Brixton has a mixed reputation. For many years, it was a Category B prison, just one security level down from the A set-up for those deemed truly dangerous. In 2012, it was changed to a prison for Category C and D prisoners; essentially, those with short sentences for non-violent crimes or those who have served their time and are on their last few months before going back outside. There are some prisoners on ROTL (release on temporary licence: they do voluntary work outside prison) and others are allowed to fraternise outside their cells for as long as 18 hours a day.

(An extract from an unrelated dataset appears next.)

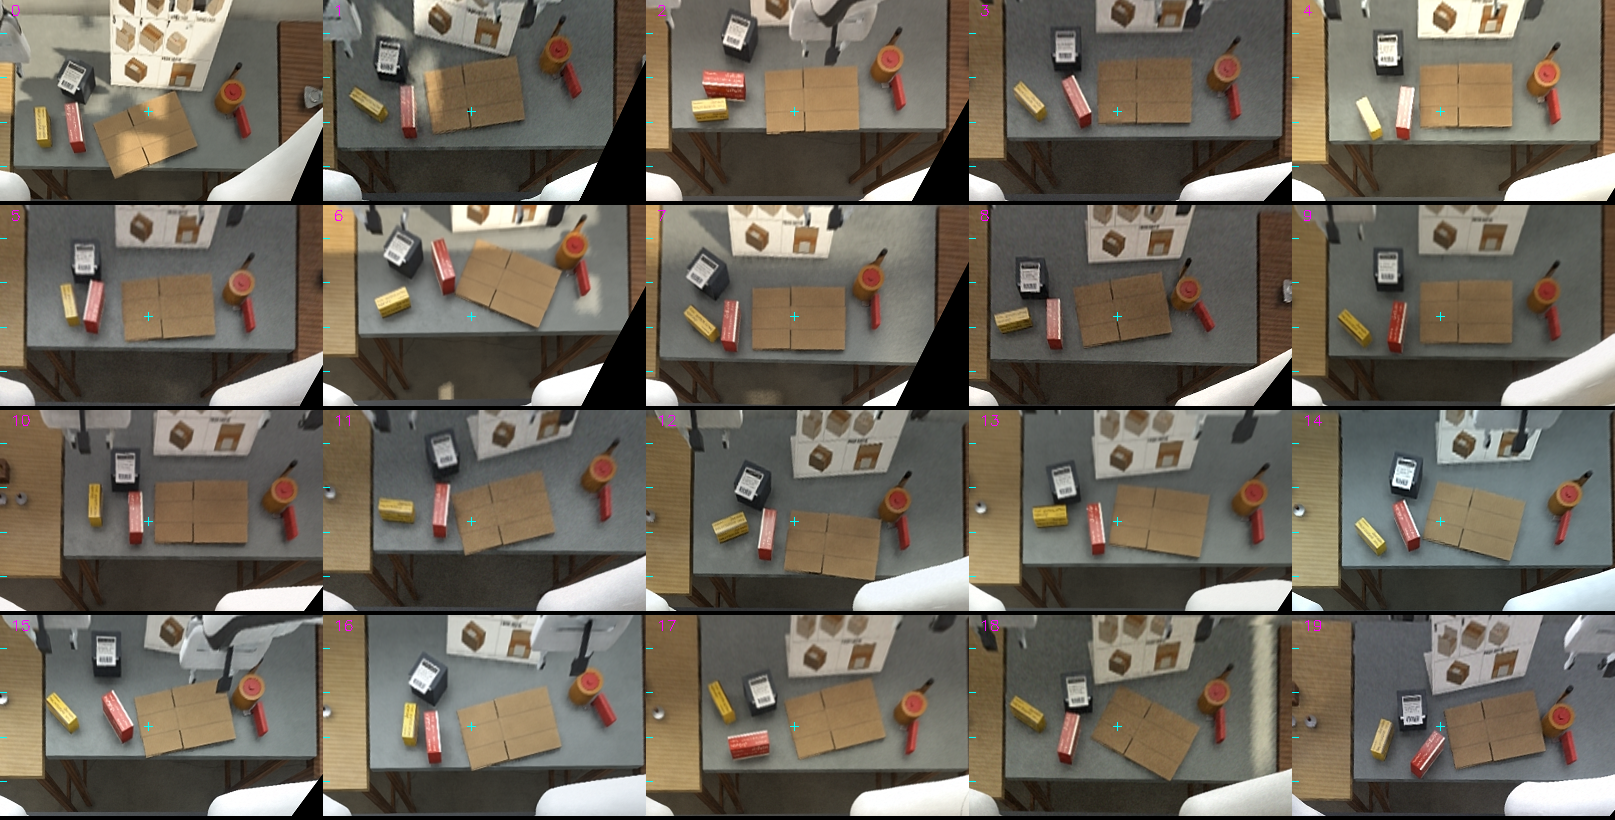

What’s good about Brixton is its several imaginative rehabilitation schemes. There’s Bad Boys bakery, where prisoners learn to make bread and cakes (Bad Boys produce is sold all over London). There’s The Clink, a restaurant where outsiders can book and eat a meal, prepared and served by prisoners. The prison has strong links to Bounce Back, a post-prison service where ex-prisoners learn painting and decorating skills (I’ve used them, I recommend). There is National Prison Radio.

The prison has plenty of problems, however. A 2015 independent report noted that most of its Cat C prisoners have access to “education or purposeful activity for only two or three hours a day”. During 2015, the staffing situation was “desperate”: “inadequate to ensure the humane treatment of prisoners”.